The RESP charge distribution for the atoms in the 31,899 structures was unimodal. There was a difference in the spread of the distribution depending on the atoms. The results are shown in Figure S4 in SM.

3.3. Optimization and Evaluation of Force Field Parameters

Table 1 lists the resulting atomic charges, while Table S1 in SM lists the resulting dihedral angle parameters. The force field parameter files (Prep and frcmod files for $\beta$-glucose) optimized in this study are also available from the GitHub server: https://github.com/mmikejo/optimization_force_field_parameters_for_carbohydrate (accessed on 3 November 2021). The scaling factor scee for the 1–4 electrostatic interaction obtained by parametric optimization is 1.017.

Table 2 lists $\langle \mathrm{REE}\rangle$ for the GLYCAM06 system and for the present force field framework.

Table 2.

Improvement of $\langle \mathrm{REE}\rangle$, $\Delta$, for two parameter sets of GLYCAM06 and the present force fields.

Force Field	$\langle \mathbf{REE}\rangle$ [kcal/mol]	$\Delta$ [kcal/mol] a
GLYCAM06	3.744
Charge and dihedral angle parameters in the present work	0.282	3.463
Only charge parameters in the present work	2.964	0.781
Only dihedral angle parameters in the present work	1.064	2.681

^a see Equations (14)–(16).

After optimizing the force field parameters, the structure average of REE changed from 3.744 kcal/mol to 0.282 kcal/mol, thus showing a significant improvement. The standard deviation decreased, from 2.728 kcal/mol to 2.318 kcal/mol. The table also shows the respective contributions of the optimized dihedral angle and atomic charge parameters to $\langle \mathrm{REE}\rangle$. The extent of improvement, ${\Delta }_{\mathrm{DIH}}$ (see Equation (14)), due to the modification of the dihedral angle parameters, was 2.681 kcal/mol. On the other hand, ${\Delta }_{\mathrm{CHG}}$ (see Equation (15)) owing to the modification of atomic charges and the 1–4 electrostatic interaction, the scaling factor scee was 0.781 kcal/mol. Figure 3 shows the distributions of REEs for the GLYCAM06 framework and for the force field framework proposed in this work.

Figure 3.

Histogram of REEs for all 31,899 structures, with REE on the abscissa and the number of samples on the ordinate. The red bars indicate the average values of REE. The scatter diagram in the inset is also plotted with $\Delta E_{\mathrm{QM}}$ on the abscissa and $\Delta E_{\mathrm{MM}}$ on the ordinate. (a,b), respectively, show the results obtained using the GLYCAM06 force field framework and our proposed force field framework for computing the MM energies.
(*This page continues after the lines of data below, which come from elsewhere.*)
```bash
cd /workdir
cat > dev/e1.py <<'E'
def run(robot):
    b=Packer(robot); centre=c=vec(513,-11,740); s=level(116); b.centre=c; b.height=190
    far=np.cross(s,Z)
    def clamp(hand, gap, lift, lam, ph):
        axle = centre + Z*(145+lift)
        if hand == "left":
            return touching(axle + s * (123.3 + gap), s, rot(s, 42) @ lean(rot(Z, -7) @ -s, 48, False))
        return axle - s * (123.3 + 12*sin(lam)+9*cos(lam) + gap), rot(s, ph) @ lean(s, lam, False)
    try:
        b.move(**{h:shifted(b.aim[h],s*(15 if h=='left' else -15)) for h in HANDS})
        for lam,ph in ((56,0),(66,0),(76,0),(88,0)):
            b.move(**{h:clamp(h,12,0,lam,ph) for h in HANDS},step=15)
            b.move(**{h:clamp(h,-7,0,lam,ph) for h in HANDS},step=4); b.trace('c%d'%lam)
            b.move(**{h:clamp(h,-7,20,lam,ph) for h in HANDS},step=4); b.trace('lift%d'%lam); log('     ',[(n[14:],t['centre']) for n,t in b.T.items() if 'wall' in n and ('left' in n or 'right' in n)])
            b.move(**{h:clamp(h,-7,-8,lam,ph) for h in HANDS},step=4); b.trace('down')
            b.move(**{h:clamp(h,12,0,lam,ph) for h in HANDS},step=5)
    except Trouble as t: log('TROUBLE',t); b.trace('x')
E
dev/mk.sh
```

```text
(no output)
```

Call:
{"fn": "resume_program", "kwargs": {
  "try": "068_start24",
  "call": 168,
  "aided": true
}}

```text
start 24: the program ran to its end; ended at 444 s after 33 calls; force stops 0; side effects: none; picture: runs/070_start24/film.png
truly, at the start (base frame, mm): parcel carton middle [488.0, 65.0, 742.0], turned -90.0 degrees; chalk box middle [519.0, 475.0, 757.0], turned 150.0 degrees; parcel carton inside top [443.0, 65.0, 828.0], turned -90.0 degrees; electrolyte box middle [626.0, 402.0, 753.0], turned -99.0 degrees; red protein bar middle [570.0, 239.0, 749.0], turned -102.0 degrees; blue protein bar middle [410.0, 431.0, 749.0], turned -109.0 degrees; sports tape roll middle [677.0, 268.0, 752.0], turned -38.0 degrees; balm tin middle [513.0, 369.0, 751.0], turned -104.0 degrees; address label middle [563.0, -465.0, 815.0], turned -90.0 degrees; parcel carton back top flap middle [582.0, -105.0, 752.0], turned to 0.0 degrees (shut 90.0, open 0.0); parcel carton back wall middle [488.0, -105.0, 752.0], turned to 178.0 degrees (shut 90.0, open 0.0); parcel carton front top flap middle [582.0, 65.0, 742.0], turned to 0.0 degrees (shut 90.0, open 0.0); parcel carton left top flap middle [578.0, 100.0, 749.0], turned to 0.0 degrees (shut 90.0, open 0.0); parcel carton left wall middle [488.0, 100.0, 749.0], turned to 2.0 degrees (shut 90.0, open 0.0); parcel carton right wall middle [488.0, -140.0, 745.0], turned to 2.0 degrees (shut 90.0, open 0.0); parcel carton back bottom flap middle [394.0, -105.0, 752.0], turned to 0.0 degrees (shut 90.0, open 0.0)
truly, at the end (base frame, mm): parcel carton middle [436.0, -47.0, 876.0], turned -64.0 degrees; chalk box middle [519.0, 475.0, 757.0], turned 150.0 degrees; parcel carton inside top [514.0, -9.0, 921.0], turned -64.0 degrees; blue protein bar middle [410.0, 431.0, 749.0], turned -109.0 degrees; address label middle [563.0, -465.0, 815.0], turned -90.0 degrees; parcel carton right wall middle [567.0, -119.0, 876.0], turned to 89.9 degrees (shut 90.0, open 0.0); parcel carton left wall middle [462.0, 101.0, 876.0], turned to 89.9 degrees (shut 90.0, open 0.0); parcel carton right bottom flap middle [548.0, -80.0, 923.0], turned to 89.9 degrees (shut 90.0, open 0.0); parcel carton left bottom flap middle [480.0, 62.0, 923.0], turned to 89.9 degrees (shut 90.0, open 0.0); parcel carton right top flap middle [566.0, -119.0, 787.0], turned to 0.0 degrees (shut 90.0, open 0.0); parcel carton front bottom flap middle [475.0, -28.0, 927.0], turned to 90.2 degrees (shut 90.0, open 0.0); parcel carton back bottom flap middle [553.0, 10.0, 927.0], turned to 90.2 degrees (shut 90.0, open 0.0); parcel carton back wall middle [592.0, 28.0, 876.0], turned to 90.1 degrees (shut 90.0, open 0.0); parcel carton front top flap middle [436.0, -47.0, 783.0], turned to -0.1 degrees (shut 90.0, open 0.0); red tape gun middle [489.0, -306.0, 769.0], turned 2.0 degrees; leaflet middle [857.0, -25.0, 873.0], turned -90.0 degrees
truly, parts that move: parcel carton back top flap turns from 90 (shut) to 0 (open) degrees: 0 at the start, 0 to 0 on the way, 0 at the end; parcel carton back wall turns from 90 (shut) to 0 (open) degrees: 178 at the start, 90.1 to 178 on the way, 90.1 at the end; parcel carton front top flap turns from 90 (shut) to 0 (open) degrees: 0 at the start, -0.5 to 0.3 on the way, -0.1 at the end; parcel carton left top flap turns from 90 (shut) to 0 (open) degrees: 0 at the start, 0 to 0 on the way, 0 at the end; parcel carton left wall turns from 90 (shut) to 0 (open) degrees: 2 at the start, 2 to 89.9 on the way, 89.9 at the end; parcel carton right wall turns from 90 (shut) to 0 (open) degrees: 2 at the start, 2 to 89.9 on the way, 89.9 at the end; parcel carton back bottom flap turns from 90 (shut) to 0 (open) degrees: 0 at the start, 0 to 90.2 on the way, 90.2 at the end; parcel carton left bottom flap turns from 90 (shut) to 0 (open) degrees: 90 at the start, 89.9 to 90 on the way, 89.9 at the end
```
The most stable structures for each calculation method are shown in Figure 4. Using the GLYCAM06 force field framework, the most stable conformation was Tg+/cc/t, whereas using the QM calculations and our proposed force field framework, the most stable conformation was G-g+/cc/t, consistent with the experimental work [33]. The definition of this structure is the same as in the previous study [33], and the details are provided in Section SM-5 of SM.

Figure 4.

From left to right: the most stable structures obtained by DFT calculation, MM calculations using our proposed force field framework, and using the GLYCAM06 force field framework, respectively.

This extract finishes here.